October 10, 2023

Things are mostly still green…

 

September showed up right on schedule and lasted a whole month.

-Jenny Wingfield

 

The days have gotten cool again, with lows in the mid 40s and highs in the low 60s.  It’s been a bit rainy on some days, too, but no great downpours.  The temperatures have been low enough that I can wear my rainsuit without sweltering.  Waldo and I are still walking in the mornings, but no more pre-dawn treks.  Even when it’s not raining, I’m wearing a light jacket to stay warm.  It’s amazing how fast the weather changes around here.  The forecast for next week has highs in the low 70s and lows in the mid 50s.  That’s within Waldo walking range, any time of the day.    Today, as we start out at ten AM, the temp is fifty-eight, there’s no rain, the skies are cloudy and there’s a breath of a breeze.  I’m comfy in my jacket and look forward to our walk without drowning in sweat or sloshing in puddles.
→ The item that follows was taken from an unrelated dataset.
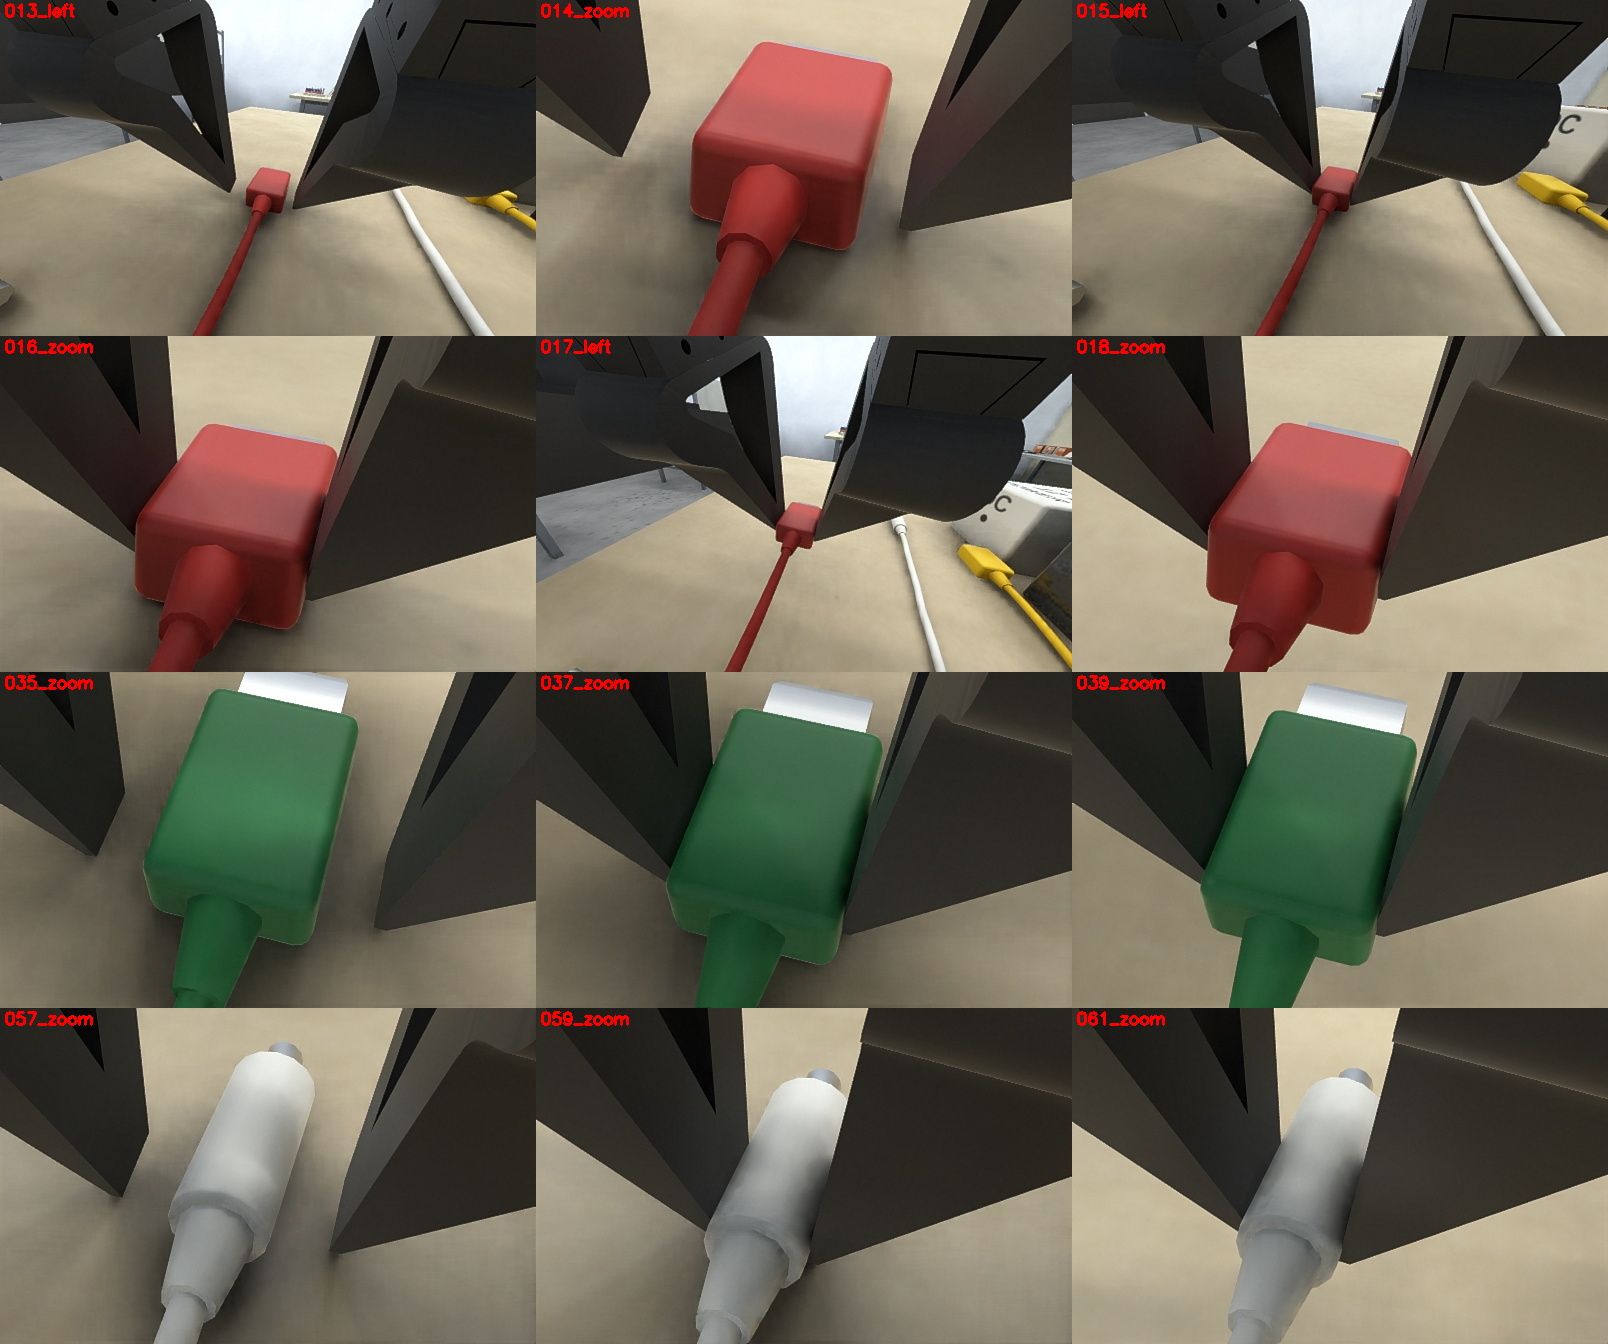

Despite the lower temperatures, the leaves are still mostly green – although I can see, off in the distance, rare small patches of red in the tree tops.  There’s been no freezes yet to force the issue.  On the ground are a few dead leaves and branches left there by recent moderate winds.  Hurricane Lee stirred up some good breezes a week or so ago as it brushed by us in a glancing blow, but they’ve gone now.  It won’t be too much longer and the rail-trail will turn into the yellow brick road because of fall, but not yet.  The one thing that does show that autumn is soon upon us are the many shriveled weeds now bearing balls of seeds in burrs, just off the side of the trail.  Common burdock, in particular, drives Waldo nuts when its offspring get tangled in his fur.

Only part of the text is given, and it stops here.